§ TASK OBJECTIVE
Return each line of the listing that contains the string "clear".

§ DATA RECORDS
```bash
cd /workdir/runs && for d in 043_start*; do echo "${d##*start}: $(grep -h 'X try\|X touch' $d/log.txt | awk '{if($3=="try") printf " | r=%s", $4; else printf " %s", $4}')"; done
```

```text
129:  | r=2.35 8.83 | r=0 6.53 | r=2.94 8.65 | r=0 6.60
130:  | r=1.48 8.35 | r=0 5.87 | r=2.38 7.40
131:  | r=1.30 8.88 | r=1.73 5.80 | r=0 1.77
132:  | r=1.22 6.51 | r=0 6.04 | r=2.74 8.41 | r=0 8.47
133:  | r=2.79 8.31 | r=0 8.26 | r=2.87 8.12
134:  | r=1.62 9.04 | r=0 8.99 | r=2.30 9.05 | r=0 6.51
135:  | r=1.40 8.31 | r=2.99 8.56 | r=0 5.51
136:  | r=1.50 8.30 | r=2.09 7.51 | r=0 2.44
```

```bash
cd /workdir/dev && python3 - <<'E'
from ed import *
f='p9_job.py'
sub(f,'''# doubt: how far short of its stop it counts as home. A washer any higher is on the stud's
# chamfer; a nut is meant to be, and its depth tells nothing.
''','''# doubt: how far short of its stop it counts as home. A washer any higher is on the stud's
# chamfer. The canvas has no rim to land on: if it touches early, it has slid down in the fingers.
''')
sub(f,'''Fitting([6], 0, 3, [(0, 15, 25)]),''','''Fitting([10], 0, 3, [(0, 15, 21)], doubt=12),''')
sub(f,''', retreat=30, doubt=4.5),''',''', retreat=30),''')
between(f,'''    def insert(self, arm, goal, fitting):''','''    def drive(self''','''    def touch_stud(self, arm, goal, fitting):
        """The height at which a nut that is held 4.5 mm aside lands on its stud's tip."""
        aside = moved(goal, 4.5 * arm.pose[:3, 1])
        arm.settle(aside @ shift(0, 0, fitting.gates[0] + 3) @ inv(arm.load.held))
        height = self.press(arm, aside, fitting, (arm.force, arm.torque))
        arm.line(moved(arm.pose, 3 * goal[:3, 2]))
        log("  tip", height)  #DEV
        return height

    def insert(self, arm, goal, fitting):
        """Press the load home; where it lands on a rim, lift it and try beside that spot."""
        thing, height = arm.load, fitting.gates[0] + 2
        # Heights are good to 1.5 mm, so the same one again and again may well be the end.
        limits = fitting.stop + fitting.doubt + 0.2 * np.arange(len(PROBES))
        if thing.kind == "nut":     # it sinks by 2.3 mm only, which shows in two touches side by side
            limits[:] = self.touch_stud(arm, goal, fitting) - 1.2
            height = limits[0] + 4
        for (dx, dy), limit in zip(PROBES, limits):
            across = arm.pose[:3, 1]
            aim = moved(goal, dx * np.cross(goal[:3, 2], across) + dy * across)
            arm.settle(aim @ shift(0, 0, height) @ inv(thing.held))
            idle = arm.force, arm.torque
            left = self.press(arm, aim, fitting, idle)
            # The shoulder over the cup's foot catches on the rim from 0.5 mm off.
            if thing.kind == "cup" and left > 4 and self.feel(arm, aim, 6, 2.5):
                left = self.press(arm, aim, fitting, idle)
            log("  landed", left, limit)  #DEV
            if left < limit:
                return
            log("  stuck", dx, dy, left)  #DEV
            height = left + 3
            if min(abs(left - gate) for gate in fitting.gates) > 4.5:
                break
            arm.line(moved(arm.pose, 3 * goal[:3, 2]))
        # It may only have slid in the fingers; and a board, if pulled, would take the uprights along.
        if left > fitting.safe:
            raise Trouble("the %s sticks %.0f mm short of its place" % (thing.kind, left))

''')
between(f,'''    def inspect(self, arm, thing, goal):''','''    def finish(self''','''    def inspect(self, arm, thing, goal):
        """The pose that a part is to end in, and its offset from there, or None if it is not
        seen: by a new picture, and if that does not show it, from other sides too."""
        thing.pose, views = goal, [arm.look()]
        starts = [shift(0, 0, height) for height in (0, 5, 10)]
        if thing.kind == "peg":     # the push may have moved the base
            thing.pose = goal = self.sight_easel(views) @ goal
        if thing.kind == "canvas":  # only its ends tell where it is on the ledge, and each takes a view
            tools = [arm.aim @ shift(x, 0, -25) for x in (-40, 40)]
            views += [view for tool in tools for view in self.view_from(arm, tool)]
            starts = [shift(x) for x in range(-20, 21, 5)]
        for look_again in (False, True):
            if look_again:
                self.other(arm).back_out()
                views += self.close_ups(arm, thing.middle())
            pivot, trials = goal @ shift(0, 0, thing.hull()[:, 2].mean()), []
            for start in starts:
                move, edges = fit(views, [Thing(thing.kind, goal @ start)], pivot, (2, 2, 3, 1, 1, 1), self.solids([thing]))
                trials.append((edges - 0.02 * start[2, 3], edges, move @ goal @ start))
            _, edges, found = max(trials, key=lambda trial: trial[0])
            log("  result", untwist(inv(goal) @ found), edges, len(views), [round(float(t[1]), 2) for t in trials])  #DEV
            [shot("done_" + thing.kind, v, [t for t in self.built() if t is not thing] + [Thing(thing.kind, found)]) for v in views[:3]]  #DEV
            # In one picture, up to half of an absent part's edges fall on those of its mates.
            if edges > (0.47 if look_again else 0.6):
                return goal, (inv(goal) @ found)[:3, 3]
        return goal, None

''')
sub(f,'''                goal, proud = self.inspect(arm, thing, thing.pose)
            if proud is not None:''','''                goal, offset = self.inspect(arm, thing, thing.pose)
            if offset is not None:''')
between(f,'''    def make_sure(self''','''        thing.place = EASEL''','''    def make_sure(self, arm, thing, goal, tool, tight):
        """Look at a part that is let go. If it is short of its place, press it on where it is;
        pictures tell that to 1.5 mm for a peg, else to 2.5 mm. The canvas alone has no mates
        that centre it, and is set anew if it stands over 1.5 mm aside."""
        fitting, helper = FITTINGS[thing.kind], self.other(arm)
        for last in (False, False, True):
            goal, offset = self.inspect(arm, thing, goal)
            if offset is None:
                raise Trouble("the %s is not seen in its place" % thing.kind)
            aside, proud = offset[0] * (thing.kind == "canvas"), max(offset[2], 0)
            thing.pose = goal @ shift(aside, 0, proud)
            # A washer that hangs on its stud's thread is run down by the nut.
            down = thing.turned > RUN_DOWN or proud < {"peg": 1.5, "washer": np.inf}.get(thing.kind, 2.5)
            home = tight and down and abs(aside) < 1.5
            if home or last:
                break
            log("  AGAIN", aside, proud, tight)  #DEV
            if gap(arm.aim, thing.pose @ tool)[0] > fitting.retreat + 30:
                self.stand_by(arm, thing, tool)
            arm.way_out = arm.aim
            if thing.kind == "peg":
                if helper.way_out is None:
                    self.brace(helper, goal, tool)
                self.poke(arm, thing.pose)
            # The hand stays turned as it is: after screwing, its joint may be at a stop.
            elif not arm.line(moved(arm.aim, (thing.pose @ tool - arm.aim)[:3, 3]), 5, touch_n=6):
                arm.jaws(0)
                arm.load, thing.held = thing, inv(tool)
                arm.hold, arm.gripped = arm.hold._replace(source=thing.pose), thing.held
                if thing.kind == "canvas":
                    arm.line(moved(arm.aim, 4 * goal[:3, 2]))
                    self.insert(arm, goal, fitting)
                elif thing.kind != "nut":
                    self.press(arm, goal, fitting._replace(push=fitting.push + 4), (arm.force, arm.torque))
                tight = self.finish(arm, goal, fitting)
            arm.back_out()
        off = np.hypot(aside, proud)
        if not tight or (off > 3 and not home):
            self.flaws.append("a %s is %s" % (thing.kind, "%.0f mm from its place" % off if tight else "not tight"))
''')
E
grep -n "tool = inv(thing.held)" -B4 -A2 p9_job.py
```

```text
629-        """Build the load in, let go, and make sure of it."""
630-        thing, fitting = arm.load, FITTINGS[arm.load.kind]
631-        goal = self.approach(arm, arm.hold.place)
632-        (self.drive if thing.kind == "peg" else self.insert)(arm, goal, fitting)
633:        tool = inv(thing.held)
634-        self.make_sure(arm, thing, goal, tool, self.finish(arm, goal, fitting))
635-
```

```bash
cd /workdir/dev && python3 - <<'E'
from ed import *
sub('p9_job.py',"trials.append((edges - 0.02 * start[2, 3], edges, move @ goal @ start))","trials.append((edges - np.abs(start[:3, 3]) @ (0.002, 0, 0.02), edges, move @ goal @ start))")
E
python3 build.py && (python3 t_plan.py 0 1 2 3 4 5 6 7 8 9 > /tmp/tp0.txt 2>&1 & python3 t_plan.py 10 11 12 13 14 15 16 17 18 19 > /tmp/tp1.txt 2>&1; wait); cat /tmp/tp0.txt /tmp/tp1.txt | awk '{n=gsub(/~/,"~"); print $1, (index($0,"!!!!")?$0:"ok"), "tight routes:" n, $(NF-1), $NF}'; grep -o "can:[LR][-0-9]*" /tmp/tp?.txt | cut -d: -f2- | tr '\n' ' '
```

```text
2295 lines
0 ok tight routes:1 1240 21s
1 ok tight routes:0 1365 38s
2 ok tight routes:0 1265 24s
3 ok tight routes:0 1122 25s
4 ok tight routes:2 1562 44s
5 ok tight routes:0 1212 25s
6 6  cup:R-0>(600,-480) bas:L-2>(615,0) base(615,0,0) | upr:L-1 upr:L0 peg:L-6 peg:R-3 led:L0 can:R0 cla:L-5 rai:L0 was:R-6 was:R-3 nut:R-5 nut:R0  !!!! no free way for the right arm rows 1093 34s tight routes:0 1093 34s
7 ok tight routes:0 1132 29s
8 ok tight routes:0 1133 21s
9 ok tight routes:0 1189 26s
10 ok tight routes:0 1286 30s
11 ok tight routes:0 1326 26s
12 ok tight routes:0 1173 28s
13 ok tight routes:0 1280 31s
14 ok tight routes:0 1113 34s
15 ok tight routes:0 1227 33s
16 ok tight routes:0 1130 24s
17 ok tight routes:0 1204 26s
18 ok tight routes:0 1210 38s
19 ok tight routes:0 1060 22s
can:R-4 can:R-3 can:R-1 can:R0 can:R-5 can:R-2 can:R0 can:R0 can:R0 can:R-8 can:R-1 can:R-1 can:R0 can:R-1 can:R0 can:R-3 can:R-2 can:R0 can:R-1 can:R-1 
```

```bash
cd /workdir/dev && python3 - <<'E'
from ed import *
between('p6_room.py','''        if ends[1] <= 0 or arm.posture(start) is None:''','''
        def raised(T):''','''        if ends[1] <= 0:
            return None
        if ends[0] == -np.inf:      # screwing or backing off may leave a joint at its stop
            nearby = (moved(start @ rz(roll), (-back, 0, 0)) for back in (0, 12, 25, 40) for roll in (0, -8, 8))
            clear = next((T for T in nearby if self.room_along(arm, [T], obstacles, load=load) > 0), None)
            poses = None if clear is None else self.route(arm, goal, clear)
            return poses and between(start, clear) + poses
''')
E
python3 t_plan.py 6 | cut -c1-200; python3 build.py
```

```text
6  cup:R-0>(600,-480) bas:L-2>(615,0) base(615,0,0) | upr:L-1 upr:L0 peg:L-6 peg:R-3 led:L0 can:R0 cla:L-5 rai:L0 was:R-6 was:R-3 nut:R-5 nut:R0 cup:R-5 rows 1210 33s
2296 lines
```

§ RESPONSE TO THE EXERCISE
            clear = next((T for T in nearby if self.room_along(arm, [T], obstacles, load=load) > 0), None)
            poses = None if clear is None else self.route(arm, goal, clear)
            return poses and between(start, clear) + poses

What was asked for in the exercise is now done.